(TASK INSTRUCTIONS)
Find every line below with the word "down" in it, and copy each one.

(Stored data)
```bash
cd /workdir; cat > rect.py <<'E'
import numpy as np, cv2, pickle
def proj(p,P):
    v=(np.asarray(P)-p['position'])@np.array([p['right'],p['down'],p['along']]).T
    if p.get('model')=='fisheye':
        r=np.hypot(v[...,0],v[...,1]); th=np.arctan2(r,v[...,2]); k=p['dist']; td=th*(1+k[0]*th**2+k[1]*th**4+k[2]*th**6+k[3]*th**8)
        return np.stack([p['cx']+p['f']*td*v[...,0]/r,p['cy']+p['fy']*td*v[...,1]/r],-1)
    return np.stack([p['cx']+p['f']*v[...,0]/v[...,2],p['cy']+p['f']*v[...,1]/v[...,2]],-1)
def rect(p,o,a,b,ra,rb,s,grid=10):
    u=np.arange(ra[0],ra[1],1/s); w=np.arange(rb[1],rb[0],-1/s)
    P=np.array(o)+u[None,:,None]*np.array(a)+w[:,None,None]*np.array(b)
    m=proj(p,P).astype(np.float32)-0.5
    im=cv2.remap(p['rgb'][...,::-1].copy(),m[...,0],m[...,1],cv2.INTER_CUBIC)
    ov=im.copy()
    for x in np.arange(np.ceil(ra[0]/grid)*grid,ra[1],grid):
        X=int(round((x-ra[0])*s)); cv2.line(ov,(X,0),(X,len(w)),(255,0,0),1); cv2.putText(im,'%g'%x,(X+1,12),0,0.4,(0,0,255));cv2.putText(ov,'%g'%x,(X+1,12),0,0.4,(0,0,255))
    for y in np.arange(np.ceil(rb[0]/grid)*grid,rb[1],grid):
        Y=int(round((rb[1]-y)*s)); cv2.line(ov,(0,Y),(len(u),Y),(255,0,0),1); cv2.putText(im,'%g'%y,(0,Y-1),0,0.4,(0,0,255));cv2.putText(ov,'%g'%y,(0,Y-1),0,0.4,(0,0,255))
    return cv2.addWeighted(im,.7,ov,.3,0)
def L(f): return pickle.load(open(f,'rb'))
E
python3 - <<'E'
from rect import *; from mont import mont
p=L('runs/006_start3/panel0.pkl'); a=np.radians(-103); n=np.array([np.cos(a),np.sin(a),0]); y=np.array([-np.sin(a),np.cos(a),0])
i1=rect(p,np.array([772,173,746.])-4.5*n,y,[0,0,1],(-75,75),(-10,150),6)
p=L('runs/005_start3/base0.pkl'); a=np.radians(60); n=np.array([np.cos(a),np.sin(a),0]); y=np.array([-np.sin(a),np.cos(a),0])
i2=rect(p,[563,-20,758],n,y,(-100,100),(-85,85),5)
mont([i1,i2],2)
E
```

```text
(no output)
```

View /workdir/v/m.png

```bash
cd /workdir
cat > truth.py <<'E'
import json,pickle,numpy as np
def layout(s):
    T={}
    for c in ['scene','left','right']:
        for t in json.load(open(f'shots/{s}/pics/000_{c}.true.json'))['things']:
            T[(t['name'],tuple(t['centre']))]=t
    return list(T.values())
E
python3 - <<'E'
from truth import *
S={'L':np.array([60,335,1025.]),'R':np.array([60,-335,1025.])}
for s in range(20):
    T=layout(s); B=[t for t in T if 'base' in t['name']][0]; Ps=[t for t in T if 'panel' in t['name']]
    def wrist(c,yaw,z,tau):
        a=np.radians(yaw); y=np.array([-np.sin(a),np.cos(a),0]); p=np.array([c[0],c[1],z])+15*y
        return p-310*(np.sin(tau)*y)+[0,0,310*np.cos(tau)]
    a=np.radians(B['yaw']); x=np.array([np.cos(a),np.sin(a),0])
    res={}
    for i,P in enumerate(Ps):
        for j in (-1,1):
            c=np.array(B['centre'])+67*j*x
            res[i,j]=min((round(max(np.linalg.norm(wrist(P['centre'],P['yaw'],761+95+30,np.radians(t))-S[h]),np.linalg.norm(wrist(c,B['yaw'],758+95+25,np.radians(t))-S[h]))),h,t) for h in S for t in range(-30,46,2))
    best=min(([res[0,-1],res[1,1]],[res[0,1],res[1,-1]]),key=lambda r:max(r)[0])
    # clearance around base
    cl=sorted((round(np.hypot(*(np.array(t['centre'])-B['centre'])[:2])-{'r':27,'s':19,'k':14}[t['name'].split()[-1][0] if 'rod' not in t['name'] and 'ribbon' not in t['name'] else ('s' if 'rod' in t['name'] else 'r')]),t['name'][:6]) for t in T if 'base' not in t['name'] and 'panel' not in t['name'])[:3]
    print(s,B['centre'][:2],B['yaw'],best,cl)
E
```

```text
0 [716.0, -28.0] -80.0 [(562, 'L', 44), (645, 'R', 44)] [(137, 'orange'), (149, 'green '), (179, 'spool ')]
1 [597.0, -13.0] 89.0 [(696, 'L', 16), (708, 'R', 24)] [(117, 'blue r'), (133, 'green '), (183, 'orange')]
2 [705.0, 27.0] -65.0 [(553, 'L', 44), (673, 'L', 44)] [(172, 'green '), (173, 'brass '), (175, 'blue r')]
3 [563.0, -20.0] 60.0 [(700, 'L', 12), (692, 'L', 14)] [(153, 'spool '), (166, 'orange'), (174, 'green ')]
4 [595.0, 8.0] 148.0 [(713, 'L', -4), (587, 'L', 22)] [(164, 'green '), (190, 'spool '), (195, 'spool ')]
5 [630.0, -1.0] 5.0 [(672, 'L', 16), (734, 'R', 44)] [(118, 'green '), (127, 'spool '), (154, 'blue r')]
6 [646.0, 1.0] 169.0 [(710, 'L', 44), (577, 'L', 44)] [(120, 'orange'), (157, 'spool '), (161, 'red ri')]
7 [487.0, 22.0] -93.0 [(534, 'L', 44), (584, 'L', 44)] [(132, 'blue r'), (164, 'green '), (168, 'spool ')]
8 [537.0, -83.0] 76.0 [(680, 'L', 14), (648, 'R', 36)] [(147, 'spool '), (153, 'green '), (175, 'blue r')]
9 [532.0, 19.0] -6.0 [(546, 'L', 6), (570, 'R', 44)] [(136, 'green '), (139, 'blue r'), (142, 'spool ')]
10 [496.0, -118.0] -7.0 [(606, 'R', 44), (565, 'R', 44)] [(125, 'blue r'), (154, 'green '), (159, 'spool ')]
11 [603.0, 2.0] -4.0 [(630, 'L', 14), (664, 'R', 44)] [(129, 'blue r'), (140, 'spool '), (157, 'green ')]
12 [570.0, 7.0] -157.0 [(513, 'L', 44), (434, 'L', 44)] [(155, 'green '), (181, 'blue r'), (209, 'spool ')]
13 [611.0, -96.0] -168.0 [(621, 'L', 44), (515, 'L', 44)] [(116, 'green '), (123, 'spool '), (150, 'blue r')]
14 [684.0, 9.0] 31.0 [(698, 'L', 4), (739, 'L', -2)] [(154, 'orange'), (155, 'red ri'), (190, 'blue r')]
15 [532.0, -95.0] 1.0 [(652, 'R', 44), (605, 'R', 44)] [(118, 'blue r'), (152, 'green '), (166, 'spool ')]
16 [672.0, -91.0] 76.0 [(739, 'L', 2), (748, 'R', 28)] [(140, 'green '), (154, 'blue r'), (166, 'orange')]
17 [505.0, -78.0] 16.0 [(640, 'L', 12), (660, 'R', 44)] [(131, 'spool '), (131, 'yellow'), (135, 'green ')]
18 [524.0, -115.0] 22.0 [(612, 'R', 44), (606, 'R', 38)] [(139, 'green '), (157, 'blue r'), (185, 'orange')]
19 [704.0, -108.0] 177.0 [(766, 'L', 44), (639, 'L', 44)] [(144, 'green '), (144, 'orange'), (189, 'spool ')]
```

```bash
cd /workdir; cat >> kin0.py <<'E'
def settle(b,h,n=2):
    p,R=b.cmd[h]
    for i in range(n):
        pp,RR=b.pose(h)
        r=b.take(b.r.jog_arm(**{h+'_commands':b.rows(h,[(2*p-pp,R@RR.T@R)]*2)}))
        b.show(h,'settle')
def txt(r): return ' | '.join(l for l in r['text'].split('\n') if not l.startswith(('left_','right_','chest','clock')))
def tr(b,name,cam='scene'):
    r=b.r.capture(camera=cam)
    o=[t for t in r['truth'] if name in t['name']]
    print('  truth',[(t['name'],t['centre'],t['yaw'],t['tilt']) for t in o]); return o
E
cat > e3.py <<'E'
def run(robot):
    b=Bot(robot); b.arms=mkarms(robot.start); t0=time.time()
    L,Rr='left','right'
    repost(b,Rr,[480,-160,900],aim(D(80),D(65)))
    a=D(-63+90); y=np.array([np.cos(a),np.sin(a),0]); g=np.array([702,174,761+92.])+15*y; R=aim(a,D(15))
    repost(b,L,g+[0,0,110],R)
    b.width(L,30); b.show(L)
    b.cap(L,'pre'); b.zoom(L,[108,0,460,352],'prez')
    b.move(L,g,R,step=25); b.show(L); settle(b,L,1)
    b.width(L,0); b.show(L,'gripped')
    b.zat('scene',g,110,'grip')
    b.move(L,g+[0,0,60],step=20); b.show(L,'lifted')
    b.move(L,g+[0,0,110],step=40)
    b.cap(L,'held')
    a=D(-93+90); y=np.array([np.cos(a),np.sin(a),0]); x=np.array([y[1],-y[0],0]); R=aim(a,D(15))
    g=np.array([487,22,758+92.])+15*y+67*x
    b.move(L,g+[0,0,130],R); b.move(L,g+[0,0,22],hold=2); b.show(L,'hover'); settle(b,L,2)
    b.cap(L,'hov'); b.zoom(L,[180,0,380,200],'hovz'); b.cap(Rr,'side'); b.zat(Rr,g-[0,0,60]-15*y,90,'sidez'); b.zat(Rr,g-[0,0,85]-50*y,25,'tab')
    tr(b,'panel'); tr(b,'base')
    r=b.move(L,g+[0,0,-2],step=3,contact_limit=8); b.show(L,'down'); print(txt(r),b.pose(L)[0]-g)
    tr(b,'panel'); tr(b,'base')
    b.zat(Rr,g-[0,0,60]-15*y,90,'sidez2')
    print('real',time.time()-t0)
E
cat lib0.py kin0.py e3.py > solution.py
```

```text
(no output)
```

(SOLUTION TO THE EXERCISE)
    v=(np.asarray(P)-p['position'])@np.array([p['right'],p['down'],p['along']]).T
    r=b.move(L,g+[0,0,-2],step=3,contact_limit=8); b.show(L,'down'); print(txt(r),b.pose(L)[0]-g)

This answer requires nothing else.